Y además las garzas, y los patos, y las zancudas; y en los árboles más altos, los loros verdes, las cotorras de colorines, los guacamayos de un rojo violento; y volando de acá para allá palomas y paujiles o muchas otras especies difíciles de reconocer y clasificar.

Y en la arena húmeda, en el fango, en la tierra, aparte de los cocodrilos y galápagos, las huellas de otras muchas bestias: de zorros, de dantas, de jabalíes, de monos araguatos; de venados grandes y pequeños; de tigres…

En los caños se reúnen los habitantes del llano; en los caños se toma el pulso a su vida.

Durante el día, el llano arde bajo un sol de fuego y se diría que se está en el mismo infierno, pero en la noche, el frío es tan intenso que hace dar diente con diente. Es el mismo, idéntico fenómeno que en el desierto, y nos cogió desprevenidos.

Pasamos la noche tiritando, y al día siguiente llegamos al fin a casa de Sebastián —un baquiano que conocía el llano como nadie— y que se alegró al vernos:

—Habéis llegado a buena hora —dijo—. Me ronda la casa un tigre y ya me apetecía despacharlo.

Nos extrañó que necesitase ayuda para tal faena. Contaba con más de quince en su haber, pero hacía tiempo que se había quedado sin munición.

Comenzó a preparar el coroto. En Venezuela corotos son, en general, un conjunto de cachivaches, pero en lo que se refiere a la caza del tigre, el coroto es una especie de calabaza hueca, cortada por su parte alta y baja, hasta formar una especie de megáfono. El coroto se sitúa a cuatro o cinco dedos del suelo —lo más, a un palmo— y por arriba se emite algo semejante a un rugido que, al reflejarse en el suelo, se expande, imitando al del tigre, y constituyendo un magnífico reclamo.

El macho y la hembra tienen distintos tonos, pero un buen baquiano los conoce ambos y es capaz de reproducirlos perfectamente.

Preparado el coroto, listas las armas, no quedaba más que esperar, pero el tigre no se presentó la primera noche, ni la segunda, ni aun la tercera.

Cuando ya habíamos perdido toda esperanza, cuando llegué a pensar que jamás hubo tigre alguno en aquella zona y todo eran sueños de Sebastián, surgió al fin de la noche, quedó deslumbrado por el foco de la linterna, se aproximó despacio como perro atraído por el olor de un hueso, y cuando se encontraba a menos de treinta metros, dos disparos lo alzaron en el aire, y lo dejaron tumbado panza arriba, muerto.

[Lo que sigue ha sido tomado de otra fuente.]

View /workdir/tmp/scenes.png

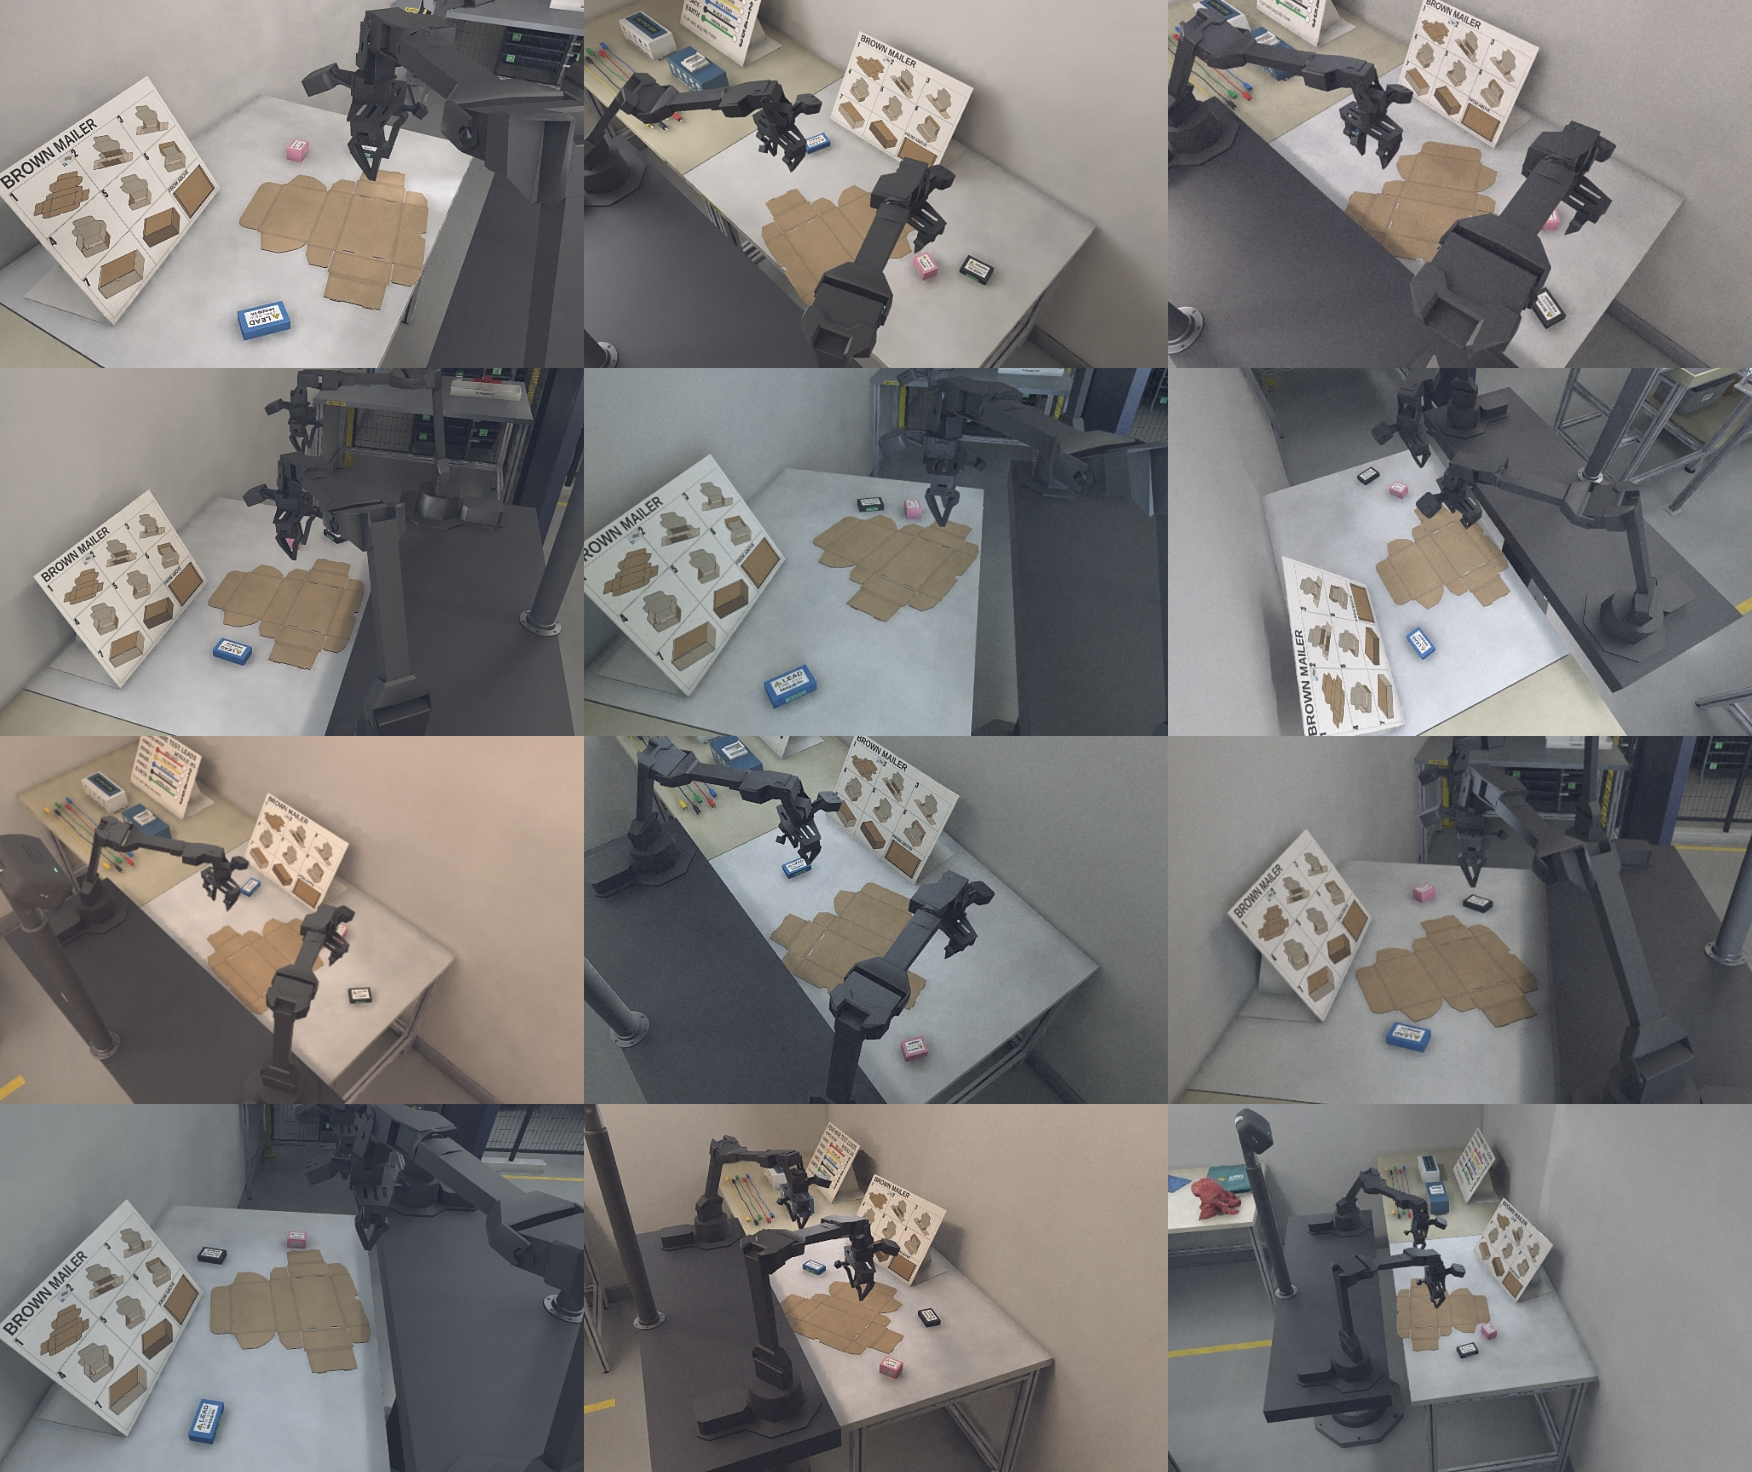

No fue una muerte digna para una bestia libre, que había sido en vida el rey de la llanura; no me gustó lo que vi esa noche, y me pareció un engaño solapado y sin gloria; un frío crimen nocturno y alevoso.

Lo comenté allí mismo, ante la piel manchada y sangrante; dejé que otros la despellejaran para convertirla en triste trofeo que se apolillara lentamente, y a la mañana siguiente, con las primeras luces, abordé una curiara de asmático motor que descendía el cauce del viejo Apure hasta San Fernando, y de allí continué el lento camino de las cenagosas aguas hasta desembocar en el primer gran río de mis sueños: el sonoro Orinoco, hermano de sangre y tierra del inmenso Amazonas, con el que a veces lo confundieron los viejos exploradores que buscaban las tierras de «Eldorado».